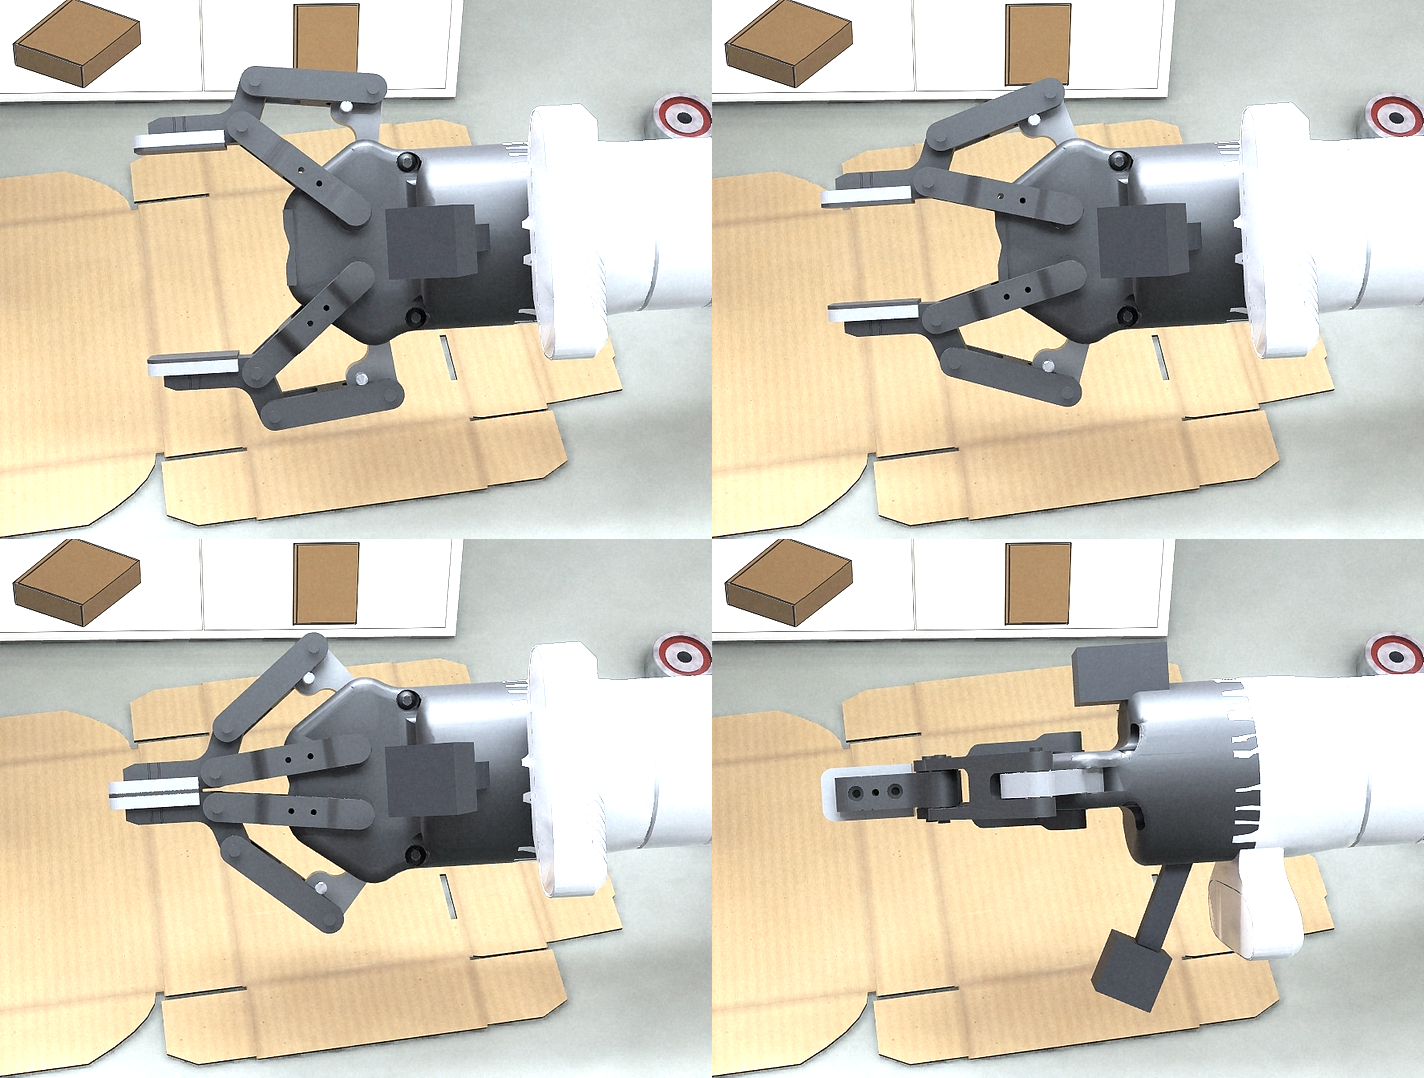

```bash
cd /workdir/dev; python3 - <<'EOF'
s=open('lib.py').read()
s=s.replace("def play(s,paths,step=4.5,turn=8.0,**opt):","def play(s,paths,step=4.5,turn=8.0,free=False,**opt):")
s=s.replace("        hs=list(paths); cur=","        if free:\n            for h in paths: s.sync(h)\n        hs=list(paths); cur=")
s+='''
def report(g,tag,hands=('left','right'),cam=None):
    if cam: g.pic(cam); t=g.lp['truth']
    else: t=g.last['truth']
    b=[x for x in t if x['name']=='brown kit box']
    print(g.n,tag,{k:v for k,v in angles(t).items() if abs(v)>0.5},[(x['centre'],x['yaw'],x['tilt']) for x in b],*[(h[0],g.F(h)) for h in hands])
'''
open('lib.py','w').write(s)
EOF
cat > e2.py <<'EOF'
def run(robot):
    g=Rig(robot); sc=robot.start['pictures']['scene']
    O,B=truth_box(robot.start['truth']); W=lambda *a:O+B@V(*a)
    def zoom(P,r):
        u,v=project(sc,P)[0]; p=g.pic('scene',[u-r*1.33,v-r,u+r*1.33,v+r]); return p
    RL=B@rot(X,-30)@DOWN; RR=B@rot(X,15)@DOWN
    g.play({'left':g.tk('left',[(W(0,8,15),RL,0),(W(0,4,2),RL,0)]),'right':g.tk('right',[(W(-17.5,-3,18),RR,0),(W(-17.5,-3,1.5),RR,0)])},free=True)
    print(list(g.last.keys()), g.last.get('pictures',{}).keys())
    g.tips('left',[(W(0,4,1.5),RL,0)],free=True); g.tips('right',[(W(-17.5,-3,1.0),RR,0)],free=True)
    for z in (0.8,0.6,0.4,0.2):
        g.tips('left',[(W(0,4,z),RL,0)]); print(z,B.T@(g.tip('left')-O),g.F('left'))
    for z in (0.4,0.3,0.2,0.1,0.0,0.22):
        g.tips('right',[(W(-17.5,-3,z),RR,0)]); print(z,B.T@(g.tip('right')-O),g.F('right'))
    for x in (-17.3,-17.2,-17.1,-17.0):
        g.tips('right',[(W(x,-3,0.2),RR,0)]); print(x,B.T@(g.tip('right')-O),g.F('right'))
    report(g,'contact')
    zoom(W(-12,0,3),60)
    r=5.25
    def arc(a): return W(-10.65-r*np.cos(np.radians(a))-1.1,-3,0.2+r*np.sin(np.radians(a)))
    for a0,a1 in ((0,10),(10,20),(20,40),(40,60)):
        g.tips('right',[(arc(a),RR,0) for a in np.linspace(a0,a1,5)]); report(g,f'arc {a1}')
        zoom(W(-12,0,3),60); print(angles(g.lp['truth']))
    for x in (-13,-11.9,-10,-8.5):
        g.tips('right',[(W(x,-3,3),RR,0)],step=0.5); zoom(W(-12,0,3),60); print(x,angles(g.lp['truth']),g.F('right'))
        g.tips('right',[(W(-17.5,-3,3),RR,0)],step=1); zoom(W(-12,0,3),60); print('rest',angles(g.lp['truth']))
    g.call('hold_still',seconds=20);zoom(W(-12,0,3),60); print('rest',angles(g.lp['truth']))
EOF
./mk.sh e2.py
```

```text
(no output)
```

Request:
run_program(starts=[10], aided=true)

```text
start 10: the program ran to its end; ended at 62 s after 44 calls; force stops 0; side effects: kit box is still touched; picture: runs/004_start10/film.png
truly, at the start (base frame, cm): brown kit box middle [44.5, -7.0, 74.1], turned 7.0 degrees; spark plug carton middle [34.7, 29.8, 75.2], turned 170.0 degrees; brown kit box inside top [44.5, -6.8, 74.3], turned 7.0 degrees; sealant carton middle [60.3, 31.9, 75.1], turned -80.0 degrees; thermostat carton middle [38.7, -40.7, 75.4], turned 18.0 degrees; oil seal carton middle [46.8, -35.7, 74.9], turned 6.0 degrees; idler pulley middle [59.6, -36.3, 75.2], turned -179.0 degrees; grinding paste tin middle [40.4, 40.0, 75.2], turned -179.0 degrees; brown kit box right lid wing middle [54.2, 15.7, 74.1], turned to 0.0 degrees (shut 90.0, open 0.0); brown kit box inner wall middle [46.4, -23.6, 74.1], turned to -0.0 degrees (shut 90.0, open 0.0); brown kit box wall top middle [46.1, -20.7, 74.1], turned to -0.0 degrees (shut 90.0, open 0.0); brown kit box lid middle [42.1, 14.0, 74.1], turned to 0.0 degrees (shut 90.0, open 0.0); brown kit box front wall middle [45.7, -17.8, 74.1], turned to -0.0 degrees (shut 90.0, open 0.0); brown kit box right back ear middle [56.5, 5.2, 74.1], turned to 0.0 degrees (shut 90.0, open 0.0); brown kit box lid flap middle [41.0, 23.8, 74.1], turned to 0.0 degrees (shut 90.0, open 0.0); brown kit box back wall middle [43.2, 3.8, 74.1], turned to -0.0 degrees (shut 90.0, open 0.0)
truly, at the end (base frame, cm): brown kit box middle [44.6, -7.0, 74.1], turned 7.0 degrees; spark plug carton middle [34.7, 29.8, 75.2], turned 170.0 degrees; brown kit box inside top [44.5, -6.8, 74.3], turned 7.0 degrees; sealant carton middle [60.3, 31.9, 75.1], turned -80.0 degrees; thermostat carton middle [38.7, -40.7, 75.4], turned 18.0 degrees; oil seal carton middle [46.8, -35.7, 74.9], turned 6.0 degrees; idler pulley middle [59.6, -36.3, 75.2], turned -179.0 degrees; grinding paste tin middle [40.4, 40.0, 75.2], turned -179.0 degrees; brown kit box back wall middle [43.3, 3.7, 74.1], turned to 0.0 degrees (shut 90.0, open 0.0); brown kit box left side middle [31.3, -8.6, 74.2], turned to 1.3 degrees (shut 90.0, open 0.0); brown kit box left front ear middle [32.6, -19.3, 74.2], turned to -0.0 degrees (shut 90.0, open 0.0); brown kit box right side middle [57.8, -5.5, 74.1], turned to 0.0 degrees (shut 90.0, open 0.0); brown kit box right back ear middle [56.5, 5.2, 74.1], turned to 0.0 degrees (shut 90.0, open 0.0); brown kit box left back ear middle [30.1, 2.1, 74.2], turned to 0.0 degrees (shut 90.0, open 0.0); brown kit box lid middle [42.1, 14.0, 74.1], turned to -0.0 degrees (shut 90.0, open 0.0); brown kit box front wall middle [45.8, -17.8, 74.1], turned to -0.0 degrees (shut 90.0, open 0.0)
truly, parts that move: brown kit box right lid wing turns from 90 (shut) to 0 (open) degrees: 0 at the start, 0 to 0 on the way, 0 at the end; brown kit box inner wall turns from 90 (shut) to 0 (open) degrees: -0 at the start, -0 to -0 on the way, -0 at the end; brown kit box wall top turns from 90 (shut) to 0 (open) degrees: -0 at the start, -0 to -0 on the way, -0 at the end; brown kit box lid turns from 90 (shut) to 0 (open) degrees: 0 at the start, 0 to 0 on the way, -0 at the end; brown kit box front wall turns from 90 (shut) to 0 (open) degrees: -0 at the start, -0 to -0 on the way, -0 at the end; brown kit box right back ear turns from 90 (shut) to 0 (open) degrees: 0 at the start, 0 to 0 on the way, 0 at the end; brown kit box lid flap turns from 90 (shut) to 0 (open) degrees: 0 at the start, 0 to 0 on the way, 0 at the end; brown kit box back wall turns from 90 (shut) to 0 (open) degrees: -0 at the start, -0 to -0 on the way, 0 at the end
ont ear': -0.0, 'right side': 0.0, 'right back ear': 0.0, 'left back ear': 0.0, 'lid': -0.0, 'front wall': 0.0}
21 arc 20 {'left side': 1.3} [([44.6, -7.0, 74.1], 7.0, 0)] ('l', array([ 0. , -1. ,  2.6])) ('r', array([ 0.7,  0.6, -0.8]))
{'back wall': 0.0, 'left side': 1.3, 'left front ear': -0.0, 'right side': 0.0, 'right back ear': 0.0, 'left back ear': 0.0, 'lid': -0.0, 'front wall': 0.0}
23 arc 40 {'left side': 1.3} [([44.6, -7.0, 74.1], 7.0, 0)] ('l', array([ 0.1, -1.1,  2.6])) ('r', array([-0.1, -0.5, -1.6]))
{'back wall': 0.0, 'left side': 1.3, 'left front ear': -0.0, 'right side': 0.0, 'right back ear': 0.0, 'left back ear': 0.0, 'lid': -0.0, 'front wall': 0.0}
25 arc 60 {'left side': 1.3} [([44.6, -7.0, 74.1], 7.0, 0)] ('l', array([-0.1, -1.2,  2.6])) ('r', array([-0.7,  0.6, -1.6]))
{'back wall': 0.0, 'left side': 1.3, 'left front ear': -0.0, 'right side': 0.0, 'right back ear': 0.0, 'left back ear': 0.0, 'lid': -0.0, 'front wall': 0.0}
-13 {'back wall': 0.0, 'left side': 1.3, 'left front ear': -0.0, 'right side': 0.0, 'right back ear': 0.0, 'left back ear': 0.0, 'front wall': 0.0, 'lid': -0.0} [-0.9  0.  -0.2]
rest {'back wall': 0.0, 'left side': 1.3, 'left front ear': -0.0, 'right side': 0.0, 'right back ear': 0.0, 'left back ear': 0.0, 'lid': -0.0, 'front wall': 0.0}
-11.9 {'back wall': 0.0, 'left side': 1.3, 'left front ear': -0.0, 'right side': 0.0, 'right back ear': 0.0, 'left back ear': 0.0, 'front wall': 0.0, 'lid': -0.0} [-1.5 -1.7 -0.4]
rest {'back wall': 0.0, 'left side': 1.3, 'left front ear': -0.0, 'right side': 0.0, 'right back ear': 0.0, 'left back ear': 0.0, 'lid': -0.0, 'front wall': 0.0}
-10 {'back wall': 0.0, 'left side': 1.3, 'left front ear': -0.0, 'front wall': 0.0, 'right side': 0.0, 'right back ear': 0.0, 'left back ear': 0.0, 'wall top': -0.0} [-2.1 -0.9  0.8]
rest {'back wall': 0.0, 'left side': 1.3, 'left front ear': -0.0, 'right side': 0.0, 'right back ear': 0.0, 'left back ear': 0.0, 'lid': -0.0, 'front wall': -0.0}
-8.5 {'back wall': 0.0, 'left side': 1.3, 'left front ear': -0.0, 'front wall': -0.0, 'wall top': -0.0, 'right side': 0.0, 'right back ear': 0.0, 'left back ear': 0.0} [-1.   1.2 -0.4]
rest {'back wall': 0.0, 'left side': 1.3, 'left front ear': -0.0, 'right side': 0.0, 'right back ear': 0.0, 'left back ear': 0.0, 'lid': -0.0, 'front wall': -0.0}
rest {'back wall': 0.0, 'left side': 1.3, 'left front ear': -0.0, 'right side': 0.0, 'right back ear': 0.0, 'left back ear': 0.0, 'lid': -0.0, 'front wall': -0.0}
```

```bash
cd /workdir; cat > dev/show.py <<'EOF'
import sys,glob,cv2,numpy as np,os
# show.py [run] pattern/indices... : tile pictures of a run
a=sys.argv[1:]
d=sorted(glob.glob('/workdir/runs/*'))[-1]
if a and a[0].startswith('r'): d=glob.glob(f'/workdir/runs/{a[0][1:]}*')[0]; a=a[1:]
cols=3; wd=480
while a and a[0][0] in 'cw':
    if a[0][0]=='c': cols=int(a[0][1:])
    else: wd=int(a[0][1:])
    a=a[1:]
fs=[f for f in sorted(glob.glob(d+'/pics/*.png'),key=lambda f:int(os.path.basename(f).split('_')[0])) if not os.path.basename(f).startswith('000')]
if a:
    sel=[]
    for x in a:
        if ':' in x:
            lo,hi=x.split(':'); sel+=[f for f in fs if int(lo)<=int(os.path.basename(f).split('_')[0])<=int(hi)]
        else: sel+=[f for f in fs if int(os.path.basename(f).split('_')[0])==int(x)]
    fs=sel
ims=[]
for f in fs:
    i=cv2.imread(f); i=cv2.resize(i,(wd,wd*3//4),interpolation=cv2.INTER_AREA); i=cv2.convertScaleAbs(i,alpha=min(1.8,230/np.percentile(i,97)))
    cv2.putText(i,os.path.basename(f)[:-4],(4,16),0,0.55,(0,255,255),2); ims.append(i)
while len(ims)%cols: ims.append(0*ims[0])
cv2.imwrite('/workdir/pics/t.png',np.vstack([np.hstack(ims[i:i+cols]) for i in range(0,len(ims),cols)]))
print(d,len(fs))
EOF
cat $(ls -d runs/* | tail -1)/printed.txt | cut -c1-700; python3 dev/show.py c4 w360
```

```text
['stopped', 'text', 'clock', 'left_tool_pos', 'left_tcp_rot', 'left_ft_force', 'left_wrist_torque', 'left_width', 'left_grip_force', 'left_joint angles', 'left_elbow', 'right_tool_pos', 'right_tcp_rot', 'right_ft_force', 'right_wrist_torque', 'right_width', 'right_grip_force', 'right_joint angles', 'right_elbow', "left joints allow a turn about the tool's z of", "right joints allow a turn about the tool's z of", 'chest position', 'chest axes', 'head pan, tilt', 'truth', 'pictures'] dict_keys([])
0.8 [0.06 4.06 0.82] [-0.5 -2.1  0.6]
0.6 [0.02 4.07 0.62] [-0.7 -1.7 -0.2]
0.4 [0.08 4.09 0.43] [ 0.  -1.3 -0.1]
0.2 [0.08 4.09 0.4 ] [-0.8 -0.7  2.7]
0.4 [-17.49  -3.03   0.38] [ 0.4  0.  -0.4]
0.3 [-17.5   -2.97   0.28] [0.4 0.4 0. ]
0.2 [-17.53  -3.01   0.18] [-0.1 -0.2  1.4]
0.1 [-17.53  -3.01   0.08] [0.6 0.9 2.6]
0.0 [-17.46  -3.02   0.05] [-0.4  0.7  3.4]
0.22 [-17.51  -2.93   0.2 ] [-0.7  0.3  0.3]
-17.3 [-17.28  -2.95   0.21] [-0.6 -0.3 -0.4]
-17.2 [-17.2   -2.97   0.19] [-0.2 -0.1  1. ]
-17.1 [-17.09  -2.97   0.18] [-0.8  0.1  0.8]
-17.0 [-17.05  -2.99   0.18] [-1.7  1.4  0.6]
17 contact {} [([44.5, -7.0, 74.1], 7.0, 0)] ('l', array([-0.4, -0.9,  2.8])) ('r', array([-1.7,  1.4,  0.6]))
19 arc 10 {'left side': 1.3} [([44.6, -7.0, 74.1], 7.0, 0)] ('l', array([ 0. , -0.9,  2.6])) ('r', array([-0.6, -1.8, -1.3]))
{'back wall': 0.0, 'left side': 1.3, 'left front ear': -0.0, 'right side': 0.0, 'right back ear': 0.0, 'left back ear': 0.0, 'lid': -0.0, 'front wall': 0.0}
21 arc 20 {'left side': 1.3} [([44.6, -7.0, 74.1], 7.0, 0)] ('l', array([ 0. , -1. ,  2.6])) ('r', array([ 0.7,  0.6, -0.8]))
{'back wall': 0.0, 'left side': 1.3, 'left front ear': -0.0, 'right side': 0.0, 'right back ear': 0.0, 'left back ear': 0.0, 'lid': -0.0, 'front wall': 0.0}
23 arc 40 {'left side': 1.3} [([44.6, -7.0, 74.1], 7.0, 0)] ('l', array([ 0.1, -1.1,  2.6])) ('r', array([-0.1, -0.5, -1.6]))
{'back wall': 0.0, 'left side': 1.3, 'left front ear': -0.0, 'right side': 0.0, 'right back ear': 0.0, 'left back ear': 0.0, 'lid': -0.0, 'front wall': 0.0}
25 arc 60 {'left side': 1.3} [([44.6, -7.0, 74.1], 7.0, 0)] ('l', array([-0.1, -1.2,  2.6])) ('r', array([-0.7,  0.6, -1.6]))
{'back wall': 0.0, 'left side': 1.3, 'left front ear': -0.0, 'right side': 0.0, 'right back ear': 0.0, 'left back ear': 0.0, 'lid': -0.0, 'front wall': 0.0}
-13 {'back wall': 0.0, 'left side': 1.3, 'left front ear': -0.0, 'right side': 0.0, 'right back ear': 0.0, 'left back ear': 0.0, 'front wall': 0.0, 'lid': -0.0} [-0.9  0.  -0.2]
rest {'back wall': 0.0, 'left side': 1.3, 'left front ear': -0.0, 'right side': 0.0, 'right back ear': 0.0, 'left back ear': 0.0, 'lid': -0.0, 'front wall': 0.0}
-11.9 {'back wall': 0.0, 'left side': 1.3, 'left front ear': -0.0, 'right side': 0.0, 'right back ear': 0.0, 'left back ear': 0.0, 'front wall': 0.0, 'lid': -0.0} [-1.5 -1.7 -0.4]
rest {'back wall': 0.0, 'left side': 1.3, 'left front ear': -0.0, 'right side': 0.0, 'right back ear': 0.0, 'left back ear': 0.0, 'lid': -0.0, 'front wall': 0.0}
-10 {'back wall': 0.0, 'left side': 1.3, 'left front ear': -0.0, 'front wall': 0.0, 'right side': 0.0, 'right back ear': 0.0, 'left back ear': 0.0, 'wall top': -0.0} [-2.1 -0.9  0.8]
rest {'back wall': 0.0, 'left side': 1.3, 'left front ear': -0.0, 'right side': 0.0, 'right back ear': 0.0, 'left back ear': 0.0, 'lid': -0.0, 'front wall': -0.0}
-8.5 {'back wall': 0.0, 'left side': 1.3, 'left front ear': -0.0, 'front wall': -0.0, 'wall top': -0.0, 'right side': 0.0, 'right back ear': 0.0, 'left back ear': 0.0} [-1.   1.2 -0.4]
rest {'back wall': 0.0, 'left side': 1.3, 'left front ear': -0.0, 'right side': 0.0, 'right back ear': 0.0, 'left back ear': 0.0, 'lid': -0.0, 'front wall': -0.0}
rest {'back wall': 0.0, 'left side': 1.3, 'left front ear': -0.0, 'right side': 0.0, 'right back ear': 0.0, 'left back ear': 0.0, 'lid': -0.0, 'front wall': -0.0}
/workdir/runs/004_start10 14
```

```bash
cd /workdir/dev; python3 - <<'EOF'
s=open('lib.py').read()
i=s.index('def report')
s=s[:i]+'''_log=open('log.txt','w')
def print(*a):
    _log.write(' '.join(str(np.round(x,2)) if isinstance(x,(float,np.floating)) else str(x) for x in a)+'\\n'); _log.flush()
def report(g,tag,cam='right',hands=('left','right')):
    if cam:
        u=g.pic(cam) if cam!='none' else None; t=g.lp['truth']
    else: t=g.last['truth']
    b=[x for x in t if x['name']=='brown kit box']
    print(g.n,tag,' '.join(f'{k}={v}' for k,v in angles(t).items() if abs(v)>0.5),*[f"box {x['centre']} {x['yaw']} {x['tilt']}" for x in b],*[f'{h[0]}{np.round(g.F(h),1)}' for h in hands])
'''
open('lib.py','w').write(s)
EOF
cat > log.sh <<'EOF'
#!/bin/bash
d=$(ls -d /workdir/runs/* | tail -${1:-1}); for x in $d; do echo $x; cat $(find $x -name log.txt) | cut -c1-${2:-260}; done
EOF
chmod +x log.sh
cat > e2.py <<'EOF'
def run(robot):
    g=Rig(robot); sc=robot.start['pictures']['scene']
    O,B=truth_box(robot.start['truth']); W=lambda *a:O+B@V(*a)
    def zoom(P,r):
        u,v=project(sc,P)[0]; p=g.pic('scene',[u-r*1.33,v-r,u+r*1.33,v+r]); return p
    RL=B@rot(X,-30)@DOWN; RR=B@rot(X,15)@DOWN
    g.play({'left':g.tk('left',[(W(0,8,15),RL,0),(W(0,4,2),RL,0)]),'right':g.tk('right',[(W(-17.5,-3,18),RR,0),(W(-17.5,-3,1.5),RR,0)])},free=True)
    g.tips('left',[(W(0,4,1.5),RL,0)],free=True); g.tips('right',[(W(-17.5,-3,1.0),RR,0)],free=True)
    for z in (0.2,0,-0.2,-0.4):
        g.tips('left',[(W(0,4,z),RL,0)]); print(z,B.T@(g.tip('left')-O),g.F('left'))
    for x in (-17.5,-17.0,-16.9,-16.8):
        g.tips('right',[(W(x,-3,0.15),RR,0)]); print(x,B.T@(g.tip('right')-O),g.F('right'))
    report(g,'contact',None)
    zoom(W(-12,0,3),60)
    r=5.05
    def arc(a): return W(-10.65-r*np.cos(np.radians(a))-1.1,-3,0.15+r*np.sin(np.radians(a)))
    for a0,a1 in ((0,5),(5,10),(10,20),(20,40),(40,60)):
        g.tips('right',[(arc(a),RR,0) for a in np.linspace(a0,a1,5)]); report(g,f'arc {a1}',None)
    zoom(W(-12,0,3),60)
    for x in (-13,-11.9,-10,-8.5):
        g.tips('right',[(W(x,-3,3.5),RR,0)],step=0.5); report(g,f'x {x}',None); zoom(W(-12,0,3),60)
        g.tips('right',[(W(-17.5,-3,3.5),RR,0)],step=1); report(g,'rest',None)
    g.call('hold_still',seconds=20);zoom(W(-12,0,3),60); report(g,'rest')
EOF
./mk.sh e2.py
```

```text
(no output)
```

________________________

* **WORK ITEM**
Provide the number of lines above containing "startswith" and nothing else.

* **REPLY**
2